Table 3. Performance comparison between multi-signatures and ECDSA. The \(\mathsf {Sign}\) column gives the timings for generating an individual signature. The columns of \(\mathsf {VerifyMul}\) give the timings for verifying a multi-signature signed by a threshold number of members from a group of size \(\ell \) with \(\ell = 64, 128, 256\). The threshold number is set to be \(\lfloor \ell /2\rfloor +1\). That is, 33 (resp. 65, 129) members from a group of 64 (resp. 128, 256) members. The columns of \(\mathsf {VerifyAgg}\) give the timings for verifying an aggregate signature signed by 64 (or 128, 256) groups where each group consists of 128 members and a threshold number (i.e., 65) of members signed.

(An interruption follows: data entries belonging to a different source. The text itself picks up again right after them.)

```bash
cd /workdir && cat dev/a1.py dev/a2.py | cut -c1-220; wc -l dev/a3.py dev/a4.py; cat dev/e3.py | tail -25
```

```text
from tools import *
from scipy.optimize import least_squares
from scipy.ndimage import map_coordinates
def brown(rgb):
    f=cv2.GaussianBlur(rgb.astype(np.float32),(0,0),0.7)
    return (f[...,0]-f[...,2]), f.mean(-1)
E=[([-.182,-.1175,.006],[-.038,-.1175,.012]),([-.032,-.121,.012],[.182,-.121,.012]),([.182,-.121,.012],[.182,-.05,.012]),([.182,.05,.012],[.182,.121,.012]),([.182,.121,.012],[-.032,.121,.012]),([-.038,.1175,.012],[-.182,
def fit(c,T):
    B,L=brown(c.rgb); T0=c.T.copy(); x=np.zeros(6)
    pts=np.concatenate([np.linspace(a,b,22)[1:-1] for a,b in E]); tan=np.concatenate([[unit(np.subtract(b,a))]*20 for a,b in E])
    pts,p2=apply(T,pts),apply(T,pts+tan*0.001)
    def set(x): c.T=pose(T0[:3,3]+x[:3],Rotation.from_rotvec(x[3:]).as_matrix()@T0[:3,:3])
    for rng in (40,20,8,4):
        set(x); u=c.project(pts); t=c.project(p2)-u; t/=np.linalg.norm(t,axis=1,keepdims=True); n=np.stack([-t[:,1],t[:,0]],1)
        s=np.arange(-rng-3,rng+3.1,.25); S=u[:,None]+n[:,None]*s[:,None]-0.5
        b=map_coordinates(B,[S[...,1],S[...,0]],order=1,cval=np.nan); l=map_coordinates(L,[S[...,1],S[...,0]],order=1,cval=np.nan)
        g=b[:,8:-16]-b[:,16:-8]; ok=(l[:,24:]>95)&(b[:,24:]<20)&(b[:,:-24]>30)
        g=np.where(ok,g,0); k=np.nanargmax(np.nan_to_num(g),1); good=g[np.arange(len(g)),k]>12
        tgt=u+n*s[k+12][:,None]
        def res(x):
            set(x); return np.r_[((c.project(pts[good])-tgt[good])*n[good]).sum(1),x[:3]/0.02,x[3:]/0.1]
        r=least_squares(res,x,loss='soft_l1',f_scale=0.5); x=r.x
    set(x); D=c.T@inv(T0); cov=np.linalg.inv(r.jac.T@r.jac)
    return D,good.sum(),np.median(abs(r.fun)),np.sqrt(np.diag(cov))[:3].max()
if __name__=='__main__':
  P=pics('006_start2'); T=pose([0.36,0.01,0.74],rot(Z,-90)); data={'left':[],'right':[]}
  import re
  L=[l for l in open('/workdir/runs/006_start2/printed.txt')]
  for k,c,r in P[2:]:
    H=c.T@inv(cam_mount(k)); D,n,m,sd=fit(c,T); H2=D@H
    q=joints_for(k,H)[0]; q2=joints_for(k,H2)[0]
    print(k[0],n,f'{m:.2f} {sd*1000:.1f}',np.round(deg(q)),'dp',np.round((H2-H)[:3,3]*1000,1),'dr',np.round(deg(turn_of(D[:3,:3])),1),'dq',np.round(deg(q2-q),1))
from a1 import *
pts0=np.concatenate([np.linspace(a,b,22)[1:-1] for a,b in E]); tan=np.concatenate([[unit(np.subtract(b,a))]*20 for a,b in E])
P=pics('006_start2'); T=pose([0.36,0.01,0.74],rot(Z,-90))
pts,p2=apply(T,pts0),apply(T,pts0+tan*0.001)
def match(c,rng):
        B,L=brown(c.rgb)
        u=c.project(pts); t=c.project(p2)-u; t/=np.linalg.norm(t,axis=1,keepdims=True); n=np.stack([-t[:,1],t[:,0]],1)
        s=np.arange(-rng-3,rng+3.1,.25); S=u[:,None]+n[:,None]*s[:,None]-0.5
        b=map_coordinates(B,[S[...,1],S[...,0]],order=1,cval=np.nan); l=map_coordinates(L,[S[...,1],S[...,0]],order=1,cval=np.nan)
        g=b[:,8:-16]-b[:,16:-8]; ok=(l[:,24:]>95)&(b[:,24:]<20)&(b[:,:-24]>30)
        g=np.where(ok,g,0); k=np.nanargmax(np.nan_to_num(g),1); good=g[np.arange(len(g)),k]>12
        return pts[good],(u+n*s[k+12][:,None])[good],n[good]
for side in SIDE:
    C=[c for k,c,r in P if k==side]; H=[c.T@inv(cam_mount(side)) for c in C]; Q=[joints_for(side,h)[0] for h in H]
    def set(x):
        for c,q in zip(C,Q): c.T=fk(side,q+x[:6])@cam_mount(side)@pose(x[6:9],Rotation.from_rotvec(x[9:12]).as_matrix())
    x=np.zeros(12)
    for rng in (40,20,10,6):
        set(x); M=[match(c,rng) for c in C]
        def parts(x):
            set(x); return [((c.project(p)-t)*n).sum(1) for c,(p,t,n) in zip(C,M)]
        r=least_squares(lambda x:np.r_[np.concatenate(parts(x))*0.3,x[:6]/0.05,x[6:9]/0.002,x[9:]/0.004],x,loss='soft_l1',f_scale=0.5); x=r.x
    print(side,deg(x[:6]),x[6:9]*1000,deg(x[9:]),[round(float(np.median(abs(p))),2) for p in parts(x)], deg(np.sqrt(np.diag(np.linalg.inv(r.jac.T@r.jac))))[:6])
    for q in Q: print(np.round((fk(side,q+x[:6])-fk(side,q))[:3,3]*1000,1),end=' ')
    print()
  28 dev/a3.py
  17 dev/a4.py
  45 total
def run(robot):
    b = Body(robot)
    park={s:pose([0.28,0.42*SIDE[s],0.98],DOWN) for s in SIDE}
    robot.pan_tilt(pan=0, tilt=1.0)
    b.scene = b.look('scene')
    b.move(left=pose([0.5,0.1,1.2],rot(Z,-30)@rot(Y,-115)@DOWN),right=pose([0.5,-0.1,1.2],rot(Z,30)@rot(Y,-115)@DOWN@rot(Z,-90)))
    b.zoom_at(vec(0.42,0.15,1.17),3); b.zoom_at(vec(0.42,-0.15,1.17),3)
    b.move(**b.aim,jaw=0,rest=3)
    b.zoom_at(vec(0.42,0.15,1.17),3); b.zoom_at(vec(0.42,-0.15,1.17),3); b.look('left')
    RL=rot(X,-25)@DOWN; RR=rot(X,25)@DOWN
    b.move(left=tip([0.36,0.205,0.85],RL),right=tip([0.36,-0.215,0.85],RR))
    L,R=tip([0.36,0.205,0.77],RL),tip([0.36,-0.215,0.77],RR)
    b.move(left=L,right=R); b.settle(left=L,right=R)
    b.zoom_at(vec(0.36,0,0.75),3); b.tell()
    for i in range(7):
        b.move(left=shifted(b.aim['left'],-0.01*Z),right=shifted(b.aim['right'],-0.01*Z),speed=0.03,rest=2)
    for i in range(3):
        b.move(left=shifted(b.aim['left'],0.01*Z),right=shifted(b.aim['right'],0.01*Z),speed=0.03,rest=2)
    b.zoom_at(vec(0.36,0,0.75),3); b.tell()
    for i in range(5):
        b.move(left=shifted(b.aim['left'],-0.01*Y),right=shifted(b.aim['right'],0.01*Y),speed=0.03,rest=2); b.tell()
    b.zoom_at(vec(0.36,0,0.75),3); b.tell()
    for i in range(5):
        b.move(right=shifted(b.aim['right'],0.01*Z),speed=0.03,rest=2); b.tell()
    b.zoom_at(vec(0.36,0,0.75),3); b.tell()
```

The \(\mathsf {VerifyAgg}\) columns in Table 3 give the timings for verifying an aggregate signature signed by k groups (\(k\,=\,64, 128, 256\)) where each group consists of 128 members and a majority number (i.e., 65) of members signed. When using ECDSA for the same purpose, this corresponds to \(65\cdot k\) ECDSA signatures. For all four multi-signature schemes, the timing for verifying k multi-signatures using \(\mathsf {VerifyAgg}\) is less than \(k\cdot t\) where t is the time for verifying a multi-signature using \(\mathsf {VerifyMul}\). This is because \(\mathsf {VerifyAgg}\) functions as a batch verification which saves \(k-1\) pairing computations. Similar to \(\mathsf {VerifyMul}\), \(\mathsf {RSMS}\text{- }\mathsf {pop}\) and \(\mathsf {RSMS}\text{- }\mathsf {pop}\text{- }\mathsf {zk}\) outperforms \(\mathsf {RSMSP}\) and \(\mathsf {RSMSP}\text{- }\mathsf {zk}\) and ECDSA in terms of the verification of aggregate signatures.